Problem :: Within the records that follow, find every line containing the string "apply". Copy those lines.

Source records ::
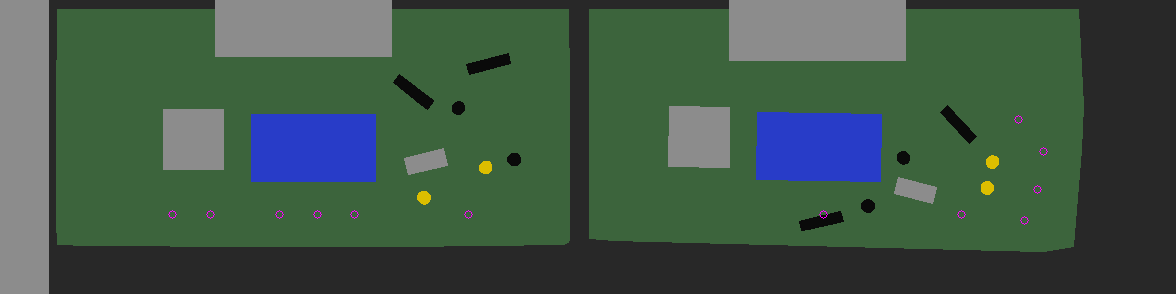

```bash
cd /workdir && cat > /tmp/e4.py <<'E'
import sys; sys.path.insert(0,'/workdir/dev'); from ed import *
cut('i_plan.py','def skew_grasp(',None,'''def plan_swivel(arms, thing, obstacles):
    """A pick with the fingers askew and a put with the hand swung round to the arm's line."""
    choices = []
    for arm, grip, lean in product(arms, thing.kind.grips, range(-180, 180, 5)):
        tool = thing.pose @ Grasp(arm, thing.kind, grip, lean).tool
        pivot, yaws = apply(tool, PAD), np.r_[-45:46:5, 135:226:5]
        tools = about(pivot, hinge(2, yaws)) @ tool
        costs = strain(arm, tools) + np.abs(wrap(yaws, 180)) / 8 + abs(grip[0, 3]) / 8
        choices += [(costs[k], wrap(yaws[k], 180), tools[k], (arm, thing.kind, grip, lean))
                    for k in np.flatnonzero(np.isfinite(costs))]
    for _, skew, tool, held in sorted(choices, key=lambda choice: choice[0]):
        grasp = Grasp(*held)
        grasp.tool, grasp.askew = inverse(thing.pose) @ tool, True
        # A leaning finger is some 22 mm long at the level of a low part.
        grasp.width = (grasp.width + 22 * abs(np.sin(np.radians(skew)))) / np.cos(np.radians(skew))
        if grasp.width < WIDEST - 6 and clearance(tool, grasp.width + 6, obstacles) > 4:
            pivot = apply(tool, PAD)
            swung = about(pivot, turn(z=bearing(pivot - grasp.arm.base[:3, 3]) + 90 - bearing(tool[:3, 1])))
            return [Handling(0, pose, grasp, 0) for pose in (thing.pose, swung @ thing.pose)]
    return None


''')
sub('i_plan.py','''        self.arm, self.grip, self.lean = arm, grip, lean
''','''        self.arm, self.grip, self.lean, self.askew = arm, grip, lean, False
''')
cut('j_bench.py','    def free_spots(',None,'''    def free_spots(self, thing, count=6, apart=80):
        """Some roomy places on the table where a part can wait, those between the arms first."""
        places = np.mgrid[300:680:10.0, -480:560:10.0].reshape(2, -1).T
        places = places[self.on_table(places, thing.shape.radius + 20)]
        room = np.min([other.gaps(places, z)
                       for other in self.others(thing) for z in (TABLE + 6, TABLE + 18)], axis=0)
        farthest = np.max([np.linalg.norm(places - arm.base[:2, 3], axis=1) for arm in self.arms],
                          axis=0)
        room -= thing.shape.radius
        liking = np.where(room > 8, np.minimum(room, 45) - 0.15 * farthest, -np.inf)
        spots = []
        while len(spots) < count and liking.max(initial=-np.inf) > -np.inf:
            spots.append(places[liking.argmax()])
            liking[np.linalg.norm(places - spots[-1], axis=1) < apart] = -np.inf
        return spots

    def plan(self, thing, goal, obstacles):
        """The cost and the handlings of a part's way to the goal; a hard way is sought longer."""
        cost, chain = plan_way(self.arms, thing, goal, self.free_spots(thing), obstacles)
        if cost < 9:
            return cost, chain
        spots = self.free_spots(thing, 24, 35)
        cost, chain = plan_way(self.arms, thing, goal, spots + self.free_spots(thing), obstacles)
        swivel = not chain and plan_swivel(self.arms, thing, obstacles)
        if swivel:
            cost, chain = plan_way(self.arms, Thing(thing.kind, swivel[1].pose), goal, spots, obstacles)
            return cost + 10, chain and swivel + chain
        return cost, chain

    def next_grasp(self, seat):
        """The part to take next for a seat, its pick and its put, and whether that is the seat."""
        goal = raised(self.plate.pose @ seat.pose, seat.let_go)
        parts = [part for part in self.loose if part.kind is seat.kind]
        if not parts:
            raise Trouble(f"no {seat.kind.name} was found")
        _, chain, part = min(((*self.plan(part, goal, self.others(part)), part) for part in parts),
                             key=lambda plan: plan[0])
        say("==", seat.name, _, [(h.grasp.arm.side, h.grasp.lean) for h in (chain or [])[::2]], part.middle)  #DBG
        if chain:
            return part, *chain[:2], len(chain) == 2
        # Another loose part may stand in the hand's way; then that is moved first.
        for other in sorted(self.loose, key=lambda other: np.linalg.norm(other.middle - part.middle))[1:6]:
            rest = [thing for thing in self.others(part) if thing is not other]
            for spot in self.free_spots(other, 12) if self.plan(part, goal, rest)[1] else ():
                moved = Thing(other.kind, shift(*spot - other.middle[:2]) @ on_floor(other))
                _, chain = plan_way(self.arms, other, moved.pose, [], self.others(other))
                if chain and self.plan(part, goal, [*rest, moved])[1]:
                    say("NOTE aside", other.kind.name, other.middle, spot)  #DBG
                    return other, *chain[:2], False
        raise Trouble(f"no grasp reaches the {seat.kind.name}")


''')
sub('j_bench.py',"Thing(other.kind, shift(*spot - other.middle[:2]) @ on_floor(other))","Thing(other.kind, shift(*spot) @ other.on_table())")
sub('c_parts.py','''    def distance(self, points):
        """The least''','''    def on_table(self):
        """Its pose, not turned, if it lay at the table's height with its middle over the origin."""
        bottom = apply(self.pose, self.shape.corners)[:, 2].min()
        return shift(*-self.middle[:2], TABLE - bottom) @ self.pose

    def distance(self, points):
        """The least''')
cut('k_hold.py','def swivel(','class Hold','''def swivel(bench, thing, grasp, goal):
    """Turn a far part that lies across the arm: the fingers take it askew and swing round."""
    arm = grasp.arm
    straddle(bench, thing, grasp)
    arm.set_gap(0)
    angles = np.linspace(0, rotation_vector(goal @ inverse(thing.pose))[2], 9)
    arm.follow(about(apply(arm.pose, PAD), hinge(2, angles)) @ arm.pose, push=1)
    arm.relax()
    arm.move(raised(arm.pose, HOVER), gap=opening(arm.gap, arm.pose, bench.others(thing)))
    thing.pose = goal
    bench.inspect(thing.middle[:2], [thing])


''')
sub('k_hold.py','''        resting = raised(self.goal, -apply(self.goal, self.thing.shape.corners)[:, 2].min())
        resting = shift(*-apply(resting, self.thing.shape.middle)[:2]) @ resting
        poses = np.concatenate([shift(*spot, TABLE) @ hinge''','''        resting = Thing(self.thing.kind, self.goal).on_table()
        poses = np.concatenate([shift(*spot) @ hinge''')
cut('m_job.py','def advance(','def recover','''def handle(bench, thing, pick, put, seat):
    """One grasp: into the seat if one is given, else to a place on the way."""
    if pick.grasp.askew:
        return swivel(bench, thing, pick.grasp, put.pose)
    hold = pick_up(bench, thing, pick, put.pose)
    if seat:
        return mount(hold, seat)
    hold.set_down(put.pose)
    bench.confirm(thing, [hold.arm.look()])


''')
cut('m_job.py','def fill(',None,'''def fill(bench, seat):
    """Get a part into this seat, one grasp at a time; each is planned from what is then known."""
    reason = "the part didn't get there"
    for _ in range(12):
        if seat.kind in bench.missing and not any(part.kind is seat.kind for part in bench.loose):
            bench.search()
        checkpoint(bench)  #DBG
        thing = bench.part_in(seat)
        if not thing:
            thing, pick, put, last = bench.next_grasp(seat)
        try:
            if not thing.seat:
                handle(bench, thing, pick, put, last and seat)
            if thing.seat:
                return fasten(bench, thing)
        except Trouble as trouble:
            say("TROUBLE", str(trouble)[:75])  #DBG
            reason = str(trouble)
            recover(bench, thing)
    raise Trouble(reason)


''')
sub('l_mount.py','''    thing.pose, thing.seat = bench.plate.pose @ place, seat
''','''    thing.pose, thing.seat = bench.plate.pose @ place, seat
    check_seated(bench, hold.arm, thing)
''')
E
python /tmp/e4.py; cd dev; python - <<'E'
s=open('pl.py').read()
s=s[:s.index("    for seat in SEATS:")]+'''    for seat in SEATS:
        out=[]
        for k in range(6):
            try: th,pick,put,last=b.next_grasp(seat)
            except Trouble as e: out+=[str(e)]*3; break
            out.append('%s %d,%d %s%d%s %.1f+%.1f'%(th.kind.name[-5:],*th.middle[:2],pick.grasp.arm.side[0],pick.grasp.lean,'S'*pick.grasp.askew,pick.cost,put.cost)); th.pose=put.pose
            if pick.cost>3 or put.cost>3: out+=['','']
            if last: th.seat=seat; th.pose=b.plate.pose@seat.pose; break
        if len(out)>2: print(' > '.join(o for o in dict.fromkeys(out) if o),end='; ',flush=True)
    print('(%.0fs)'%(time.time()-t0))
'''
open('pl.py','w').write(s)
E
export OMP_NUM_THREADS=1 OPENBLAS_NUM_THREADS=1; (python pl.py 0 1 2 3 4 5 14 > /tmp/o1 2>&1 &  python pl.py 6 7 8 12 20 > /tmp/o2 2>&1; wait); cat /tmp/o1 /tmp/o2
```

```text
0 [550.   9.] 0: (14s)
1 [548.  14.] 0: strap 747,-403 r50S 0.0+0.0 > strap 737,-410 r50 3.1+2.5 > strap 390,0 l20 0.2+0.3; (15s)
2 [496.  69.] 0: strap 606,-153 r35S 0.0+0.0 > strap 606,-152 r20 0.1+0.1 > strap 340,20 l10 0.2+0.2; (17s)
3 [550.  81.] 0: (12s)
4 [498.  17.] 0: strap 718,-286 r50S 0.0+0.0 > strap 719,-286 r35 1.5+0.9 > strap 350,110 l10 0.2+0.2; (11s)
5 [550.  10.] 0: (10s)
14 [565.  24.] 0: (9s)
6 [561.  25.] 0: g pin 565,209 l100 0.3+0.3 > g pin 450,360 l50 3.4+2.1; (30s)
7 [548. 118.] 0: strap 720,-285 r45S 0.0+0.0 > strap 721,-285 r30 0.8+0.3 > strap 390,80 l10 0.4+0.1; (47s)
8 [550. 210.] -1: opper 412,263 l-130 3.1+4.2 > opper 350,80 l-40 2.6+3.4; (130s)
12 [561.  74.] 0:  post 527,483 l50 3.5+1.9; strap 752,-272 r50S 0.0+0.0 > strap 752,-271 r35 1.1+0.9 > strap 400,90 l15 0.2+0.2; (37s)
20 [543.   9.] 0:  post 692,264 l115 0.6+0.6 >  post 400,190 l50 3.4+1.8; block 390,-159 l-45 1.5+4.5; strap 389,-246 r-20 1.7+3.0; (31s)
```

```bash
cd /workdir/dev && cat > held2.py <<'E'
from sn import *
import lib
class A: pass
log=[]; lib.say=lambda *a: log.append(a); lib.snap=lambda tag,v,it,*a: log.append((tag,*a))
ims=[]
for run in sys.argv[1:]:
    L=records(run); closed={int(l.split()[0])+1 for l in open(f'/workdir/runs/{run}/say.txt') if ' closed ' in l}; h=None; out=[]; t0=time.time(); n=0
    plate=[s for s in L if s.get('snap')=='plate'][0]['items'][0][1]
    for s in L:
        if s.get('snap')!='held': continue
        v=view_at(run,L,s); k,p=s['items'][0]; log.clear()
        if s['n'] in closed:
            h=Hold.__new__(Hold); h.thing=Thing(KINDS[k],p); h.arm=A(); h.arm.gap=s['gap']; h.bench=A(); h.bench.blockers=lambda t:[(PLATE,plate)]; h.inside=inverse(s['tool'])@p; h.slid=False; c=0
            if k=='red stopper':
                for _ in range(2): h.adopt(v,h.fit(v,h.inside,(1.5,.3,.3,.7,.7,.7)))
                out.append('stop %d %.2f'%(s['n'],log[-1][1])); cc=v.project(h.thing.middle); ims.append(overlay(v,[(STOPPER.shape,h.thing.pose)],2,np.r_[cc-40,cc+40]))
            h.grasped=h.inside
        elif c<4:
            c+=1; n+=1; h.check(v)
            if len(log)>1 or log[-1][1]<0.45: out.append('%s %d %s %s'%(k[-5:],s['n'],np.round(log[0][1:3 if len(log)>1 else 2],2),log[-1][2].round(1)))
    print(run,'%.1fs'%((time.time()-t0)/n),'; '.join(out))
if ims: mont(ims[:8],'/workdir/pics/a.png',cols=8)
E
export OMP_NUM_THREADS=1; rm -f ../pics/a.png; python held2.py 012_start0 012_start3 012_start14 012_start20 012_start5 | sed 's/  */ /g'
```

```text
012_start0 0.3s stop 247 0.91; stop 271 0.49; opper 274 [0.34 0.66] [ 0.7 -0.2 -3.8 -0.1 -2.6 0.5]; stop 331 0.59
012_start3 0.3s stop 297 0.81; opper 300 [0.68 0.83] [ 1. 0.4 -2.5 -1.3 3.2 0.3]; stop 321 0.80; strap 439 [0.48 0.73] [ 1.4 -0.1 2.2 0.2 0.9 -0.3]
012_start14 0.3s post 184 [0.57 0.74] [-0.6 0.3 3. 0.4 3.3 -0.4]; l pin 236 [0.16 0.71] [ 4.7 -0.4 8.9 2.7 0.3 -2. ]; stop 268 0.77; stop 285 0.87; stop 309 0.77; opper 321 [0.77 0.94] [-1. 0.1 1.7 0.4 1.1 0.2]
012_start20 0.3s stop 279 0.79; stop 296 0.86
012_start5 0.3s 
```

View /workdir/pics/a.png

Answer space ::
        pivot, yaws = apply(tool, PAD), np.r_[-45:46:5, 135:226:5]
            pivot = apply(tool, PAD)
        bottom = apply(self.pose, self.shape.corners)[:, 2].min()
    arm.follow(about(apply(arm.pose, PAD), hinge(2, angles)) @ arm.pose, push=1)
sub('k_hold.py','''        resting = raised(self.goal, -apply(self.goal, self.thing.shape.corners)[:, 2].min())
        resting = shift(*-apply(resting, self.thing.shape.middle)[:2]) @ resting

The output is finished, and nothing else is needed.